AddShaderSourceDirectoryMapping(TEXT("/Plugin/MaterialShaderExample"), Path);

Shader parameters

This is how we send data to the shaders:

ExampleMaterialShader.h

cpp
BEGIN_GLOBAL_SHADER_PARAMETER_STRUCT(FExampleMaterialShaderParameters, )
	SHADER_PARAMETER(uint32, ShadingBinToReplace)
	SHADER_PARAMETER_SCALAR_ARRAY(uint32, MaterialIndexToShadingBin, [16])
	SHADER_PARAMETER_RDG_TEXTURE(Texture2D<UlongType>, VisBuffer64)
	SHADER_PARAMETER_RDG_TEXTURE_UAV(RWTexture2D<uint>, ShadingMask)
END_GLOBAL_SHADER_PARAMETER_STRUCT()

A few notes here:

  • _RDG is for textures registered using the render graph builder. This is the modern way of doing things, and most textures should be passed like this.
  • _UAV makes the texture writable, make sure to also add the RW prefix to the texture type

You also need to implement it in your C++:

ExampleMaterialShader.cpp

cpp
IMPLEMENT_GLOBAL_SHADER_PARAMETER_STRUCT(FExampleMaterialShaderParameters, "ExampleMaterialShaderParameters");

The second parameter here is the name of the parameters in HLSL - you'll access them like this: ExampleMaterialShaderParameters.VisBuffer64.

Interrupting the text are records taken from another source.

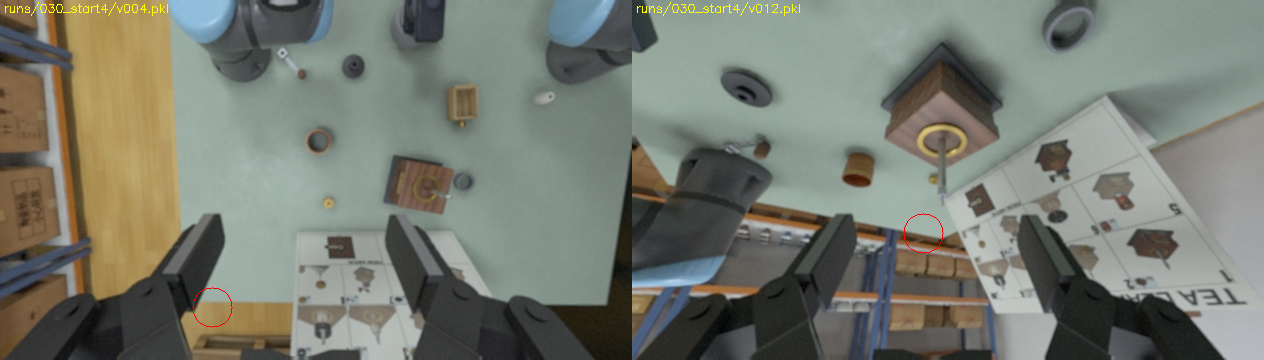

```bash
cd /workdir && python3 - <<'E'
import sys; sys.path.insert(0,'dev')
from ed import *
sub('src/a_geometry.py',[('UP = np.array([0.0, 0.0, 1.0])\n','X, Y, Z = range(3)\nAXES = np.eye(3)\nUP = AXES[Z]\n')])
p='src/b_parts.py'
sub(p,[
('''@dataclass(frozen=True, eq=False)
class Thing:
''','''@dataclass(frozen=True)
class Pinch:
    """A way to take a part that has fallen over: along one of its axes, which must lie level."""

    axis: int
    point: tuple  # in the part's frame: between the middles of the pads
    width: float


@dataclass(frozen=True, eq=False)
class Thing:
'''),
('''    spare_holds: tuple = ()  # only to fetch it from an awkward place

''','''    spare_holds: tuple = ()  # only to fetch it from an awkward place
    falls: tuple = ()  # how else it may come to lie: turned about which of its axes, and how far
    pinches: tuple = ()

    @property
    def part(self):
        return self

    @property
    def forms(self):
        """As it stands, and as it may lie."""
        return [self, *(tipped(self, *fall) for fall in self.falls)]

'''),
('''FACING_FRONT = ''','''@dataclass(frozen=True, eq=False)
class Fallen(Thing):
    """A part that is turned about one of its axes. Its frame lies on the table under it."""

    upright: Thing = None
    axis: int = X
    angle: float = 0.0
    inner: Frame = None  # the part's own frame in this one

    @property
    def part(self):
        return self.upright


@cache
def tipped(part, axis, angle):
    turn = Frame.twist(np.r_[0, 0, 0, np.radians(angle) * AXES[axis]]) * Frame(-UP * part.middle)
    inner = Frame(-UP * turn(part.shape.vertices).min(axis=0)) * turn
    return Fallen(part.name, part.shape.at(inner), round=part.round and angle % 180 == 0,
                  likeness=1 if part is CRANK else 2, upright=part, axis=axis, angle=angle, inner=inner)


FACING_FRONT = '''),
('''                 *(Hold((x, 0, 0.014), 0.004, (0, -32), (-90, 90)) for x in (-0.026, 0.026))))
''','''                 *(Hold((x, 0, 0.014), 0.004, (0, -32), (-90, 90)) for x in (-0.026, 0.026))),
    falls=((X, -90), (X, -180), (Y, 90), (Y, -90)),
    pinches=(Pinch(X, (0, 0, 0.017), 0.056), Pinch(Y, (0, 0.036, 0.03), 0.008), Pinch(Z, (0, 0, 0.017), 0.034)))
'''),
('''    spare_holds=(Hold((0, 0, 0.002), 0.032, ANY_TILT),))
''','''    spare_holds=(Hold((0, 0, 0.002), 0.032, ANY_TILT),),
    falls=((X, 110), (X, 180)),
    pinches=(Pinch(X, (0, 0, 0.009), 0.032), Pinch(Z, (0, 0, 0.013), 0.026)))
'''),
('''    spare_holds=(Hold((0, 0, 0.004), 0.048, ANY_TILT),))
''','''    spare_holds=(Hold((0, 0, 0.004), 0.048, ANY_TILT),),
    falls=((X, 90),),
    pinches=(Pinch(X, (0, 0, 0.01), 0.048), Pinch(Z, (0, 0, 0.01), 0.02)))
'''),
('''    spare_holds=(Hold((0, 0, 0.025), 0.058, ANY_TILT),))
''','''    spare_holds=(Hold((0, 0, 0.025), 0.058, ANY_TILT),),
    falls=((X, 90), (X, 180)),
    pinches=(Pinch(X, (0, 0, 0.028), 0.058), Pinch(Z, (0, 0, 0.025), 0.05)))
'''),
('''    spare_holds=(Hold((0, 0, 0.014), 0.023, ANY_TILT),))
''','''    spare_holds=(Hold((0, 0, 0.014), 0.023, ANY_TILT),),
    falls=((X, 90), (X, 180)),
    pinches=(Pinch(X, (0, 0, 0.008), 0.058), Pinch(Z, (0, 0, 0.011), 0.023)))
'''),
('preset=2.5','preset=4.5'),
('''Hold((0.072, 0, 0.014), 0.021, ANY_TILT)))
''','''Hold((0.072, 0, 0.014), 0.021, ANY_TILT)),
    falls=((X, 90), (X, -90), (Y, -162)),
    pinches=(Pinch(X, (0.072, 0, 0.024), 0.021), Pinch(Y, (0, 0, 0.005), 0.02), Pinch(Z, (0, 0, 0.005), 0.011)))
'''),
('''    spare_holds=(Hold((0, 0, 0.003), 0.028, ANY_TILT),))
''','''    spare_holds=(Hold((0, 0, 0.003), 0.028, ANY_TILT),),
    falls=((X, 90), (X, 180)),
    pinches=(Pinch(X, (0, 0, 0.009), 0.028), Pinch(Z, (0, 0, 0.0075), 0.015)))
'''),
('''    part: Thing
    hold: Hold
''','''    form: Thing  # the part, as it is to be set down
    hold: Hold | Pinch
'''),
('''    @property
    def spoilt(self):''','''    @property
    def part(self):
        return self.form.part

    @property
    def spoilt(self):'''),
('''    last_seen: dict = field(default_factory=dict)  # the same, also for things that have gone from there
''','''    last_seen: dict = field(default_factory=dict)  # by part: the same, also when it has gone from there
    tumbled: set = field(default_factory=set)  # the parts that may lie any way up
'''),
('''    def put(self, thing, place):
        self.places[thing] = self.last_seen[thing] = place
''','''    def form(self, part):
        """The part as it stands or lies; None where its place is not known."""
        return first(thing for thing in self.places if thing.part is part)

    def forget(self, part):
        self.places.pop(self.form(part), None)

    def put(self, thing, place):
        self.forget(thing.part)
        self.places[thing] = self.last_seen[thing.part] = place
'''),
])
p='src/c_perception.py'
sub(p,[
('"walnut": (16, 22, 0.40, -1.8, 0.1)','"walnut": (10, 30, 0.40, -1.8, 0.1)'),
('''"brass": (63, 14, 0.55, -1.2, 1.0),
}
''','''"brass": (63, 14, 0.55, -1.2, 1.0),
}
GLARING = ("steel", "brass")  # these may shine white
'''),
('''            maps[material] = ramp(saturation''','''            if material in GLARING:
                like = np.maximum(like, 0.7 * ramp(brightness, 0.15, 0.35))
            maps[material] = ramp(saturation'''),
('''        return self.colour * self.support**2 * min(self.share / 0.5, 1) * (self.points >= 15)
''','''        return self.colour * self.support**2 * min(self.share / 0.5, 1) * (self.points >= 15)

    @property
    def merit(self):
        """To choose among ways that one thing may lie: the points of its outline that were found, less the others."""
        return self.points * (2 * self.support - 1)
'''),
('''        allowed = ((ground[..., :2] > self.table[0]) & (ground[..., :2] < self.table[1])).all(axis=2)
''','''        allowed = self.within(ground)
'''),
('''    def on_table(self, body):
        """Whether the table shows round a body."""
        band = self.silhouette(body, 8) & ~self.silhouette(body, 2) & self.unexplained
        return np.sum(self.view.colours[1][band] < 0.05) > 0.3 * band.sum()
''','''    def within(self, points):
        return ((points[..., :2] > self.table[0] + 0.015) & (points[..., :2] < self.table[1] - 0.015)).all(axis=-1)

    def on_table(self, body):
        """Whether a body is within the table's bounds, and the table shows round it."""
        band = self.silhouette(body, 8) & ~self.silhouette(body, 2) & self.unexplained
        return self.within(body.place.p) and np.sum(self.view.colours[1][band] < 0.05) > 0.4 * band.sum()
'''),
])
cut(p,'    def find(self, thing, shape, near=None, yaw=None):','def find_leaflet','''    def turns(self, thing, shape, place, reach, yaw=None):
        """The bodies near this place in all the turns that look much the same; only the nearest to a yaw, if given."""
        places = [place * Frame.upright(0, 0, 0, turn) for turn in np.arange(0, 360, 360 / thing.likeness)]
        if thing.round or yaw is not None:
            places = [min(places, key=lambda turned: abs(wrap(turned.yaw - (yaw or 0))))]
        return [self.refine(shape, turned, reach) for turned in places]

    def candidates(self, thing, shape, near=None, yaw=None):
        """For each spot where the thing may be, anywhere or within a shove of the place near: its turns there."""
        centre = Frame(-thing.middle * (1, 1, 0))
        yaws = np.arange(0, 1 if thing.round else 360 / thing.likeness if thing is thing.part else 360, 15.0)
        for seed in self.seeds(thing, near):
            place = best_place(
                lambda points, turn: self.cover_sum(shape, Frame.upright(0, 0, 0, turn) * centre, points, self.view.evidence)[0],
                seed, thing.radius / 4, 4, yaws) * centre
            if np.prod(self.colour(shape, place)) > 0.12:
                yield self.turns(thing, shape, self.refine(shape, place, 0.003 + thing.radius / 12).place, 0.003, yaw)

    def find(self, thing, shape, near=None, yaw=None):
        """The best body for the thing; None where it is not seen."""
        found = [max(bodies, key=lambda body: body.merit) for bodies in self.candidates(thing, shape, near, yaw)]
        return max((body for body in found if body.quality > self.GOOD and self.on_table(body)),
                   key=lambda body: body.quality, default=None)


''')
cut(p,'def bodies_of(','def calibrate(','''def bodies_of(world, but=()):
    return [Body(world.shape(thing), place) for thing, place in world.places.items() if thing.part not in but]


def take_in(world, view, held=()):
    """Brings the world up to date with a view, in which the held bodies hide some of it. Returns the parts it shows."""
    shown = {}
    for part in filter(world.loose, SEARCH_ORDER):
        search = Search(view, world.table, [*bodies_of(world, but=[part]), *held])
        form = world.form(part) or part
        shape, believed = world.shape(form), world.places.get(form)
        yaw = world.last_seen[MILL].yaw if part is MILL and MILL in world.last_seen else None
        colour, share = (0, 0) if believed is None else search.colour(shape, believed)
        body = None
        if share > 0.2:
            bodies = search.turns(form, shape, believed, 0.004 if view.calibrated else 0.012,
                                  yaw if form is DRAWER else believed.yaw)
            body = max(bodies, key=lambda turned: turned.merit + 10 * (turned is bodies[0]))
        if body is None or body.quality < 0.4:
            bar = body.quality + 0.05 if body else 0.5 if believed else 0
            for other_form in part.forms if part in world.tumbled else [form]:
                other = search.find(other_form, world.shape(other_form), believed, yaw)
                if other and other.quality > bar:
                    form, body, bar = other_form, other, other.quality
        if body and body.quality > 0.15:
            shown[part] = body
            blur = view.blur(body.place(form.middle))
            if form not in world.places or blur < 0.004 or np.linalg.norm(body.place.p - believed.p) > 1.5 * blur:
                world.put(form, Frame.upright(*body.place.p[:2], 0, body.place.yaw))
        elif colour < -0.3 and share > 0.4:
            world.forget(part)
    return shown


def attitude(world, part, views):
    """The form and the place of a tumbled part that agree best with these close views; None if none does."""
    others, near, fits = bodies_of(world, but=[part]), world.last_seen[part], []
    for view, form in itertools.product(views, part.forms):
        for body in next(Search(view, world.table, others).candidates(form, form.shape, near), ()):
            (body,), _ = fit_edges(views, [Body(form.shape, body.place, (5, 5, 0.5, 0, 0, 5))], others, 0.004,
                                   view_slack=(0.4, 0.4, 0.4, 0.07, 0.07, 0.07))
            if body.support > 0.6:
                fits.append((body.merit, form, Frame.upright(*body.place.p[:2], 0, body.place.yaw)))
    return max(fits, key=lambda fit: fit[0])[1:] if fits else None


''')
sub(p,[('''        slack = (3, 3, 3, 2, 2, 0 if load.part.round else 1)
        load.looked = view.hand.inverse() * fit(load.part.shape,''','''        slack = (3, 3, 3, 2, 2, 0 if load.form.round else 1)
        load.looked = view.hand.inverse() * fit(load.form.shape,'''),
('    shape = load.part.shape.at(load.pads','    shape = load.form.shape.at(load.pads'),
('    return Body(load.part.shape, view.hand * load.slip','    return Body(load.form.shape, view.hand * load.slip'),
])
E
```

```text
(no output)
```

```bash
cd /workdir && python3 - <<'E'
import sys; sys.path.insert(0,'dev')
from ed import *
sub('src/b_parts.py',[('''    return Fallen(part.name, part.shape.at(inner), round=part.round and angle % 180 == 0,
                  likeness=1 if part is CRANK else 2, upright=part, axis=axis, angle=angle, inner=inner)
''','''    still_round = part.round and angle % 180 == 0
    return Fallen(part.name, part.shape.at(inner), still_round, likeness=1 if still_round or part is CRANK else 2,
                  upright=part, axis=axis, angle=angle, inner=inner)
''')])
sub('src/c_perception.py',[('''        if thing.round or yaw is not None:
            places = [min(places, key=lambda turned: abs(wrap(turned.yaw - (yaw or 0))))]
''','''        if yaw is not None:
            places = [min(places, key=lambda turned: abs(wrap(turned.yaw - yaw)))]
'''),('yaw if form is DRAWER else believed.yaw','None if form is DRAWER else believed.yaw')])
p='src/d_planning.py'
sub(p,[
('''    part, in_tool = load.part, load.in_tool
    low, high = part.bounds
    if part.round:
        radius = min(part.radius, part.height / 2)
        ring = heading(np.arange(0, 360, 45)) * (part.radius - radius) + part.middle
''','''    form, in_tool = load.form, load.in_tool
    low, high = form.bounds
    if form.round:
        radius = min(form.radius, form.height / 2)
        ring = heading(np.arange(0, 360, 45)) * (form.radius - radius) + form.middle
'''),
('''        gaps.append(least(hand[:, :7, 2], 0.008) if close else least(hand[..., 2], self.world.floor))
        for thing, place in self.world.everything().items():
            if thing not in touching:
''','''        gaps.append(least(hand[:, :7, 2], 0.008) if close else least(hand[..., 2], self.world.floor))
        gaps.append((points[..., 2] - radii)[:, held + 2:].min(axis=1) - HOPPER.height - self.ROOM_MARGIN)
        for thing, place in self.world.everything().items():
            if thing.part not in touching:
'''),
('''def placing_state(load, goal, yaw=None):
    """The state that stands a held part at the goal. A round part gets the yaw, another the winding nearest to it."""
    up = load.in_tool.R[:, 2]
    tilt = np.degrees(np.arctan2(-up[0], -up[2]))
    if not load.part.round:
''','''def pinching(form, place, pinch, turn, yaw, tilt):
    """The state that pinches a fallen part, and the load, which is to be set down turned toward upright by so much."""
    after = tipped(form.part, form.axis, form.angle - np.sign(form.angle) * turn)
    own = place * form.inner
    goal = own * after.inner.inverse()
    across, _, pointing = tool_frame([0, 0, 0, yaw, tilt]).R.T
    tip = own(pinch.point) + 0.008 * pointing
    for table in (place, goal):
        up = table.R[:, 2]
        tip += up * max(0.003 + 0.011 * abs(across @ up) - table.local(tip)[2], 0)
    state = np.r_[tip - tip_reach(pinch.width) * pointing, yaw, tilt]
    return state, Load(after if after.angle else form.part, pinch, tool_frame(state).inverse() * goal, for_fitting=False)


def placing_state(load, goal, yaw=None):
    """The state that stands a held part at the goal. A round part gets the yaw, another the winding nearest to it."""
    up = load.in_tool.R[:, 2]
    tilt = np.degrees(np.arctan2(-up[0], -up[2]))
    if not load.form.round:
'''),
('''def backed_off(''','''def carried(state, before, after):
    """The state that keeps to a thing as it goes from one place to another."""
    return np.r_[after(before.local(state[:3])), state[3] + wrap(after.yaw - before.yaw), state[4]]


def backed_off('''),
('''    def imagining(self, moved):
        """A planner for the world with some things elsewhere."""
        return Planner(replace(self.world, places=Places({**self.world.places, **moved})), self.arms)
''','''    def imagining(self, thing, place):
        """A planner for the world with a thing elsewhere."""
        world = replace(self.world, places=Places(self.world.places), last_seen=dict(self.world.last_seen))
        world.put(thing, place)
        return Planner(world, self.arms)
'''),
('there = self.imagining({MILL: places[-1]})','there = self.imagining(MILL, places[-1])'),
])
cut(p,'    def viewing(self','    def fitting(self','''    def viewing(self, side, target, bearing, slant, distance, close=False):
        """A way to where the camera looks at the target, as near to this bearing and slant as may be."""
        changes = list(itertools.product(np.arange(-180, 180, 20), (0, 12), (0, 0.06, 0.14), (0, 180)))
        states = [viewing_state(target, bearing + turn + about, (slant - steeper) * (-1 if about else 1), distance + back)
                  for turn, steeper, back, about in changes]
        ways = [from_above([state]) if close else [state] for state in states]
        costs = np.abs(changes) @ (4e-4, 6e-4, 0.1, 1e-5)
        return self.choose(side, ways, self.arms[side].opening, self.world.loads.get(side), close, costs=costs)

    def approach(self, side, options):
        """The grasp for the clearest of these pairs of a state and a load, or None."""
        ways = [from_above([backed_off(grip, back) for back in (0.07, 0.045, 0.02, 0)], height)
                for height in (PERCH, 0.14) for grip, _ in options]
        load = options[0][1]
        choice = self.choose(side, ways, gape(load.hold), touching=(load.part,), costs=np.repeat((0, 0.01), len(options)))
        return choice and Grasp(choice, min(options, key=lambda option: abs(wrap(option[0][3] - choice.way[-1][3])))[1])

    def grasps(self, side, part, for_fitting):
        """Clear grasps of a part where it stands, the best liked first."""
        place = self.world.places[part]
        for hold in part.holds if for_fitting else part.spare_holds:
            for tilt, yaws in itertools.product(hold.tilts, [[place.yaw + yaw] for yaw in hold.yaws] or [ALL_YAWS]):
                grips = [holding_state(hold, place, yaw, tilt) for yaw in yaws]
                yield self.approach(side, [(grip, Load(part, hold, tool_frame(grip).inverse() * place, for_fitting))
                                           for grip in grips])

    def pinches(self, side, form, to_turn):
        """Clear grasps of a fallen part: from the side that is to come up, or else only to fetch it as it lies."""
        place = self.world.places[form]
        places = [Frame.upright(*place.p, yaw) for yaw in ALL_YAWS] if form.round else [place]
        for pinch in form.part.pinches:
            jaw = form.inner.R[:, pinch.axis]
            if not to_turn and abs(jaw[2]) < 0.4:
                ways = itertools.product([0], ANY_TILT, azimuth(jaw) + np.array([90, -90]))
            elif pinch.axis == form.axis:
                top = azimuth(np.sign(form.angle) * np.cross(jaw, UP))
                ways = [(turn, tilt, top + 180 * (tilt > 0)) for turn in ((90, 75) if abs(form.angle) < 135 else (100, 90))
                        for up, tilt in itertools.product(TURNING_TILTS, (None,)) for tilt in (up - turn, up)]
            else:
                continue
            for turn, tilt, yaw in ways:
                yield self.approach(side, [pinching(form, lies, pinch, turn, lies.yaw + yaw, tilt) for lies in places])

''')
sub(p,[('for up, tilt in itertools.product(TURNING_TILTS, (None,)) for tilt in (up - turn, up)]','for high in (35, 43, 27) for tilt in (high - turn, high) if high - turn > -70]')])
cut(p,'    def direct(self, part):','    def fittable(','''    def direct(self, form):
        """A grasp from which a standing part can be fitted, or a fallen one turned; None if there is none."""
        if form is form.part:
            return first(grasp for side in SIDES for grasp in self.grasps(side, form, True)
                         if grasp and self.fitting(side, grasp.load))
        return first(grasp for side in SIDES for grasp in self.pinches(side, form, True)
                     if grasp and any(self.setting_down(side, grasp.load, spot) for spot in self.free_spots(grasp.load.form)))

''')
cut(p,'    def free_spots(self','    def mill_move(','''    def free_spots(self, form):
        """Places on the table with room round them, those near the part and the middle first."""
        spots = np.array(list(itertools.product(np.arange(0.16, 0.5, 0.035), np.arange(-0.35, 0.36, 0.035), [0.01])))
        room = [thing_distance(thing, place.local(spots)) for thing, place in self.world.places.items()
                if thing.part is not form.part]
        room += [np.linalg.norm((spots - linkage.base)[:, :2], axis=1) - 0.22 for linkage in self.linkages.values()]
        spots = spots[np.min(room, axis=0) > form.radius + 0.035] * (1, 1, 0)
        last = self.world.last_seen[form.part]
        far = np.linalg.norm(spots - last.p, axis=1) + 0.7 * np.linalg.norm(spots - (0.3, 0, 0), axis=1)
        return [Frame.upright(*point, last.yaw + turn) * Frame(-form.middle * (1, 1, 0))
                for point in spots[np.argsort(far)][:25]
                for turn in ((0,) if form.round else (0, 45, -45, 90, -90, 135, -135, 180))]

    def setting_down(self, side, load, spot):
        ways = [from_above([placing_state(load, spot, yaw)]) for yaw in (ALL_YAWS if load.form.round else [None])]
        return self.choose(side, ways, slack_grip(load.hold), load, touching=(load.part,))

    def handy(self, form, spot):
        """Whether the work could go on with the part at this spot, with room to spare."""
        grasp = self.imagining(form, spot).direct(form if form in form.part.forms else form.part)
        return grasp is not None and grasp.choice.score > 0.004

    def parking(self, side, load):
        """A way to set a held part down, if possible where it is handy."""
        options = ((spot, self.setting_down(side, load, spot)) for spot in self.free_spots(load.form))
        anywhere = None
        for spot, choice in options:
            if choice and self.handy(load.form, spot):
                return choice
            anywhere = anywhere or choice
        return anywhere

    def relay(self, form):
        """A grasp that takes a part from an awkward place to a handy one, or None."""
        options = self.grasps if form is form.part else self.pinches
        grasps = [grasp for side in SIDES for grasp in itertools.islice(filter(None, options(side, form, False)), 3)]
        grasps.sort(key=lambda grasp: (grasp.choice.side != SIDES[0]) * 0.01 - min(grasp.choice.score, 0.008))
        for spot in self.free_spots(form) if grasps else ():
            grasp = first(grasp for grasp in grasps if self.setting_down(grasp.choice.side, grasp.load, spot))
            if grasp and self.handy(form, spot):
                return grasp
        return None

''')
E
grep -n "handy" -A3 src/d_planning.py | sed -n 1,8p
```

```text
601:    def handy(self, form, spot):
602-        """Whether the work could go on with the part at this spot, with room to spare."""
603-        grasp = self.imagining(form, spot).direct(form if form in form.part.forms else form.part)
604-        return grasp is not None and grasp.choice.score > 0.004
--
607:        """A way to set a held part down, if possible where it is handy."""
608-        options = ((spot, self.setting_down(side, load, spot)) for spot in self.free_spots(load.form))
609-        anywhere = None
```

Calling the material shader

This is done here: ExampleSceneViewExtension.cpp

The gist of it is this:

cpp
const FMaterialRenderProxy* MaterialRenderProxy = MaterialInterface->GetRenderProxy();
if (!ensure(MaterialRenderProxy))
{
    return;
}
const FMaterial& Material = MaterialRenderProxy->GetMaterialWithFallback(View.GetFeatureLevel(), MaterialRenderProxy);

const FMaterialShaderMap* MaterialShaderMap = Material.GetRenderingThreadShaderMap();
if (!ensure(MaterialShaderMap))
{
    return;
}

const TShaderRef<FMaterialShader> Shader = MaterialShaderMap->GetShader<FExampleMaterialShader>();
if (!ensure(Shader.IsValid()))
{
    return;
}

FRHIComputeShader* ComputeShader = Shader.GetComputeShader();
if (!ensure(ComputeShader))
{
    return;
}

TUniformBufferRef<FExampleMaterialShaderParameters> ExampleParameters;
{
    FExampleMaterialShaderParameters Parameters;
    // Set parameters
    // ...
    ExampleParameters = CreateUniformBufferImmediate(Parameters, UniformBuffer_SingleFrame);
}

FMeshDrawShaderBindings ShaderBindings;

FMeshProcessorShaders MeshProcessorShaders;
MeshProcessorShaders.ComputeShader = Shader;
ShaderBindings.Initialize(MeshProcessorShaders);

FMeshDrawSingleShaderBindings SingleShaderBindings = ShaderBindings.GetSingleShaderBindings(SF_Compute);
SingleShaderBindings.Add(Shader->GetUniformBufferParameter<FExampleMaterialShaderParameters>(), ExampleParameters);

Shader->GetShaderBindings(
    View.Family->Scene,
    View.GetFeatureLevel(),
    *MaterialRenderProxy,
    Material,
    SingleShaderBindings);

SetComputePipelineState(RHICmdList, ComputeShader);

ShaderBindings.SetOnCommandList(RHICmdList, ComputeShader);

RHICmdList.DispatchComputeShader(
    FMath::DivideAndRoundUp(Extent.X, 8),
    FMath::DivideAndRoundUp(Extent.Y, 8),
    1);

Shader

This is the actual shader file. It's located here: MaterialShaderExample.usf

You should start with this:

hlsl
#include "/Engine/Private/Common.ush"
#include "/Engine/Generated/Material.ush"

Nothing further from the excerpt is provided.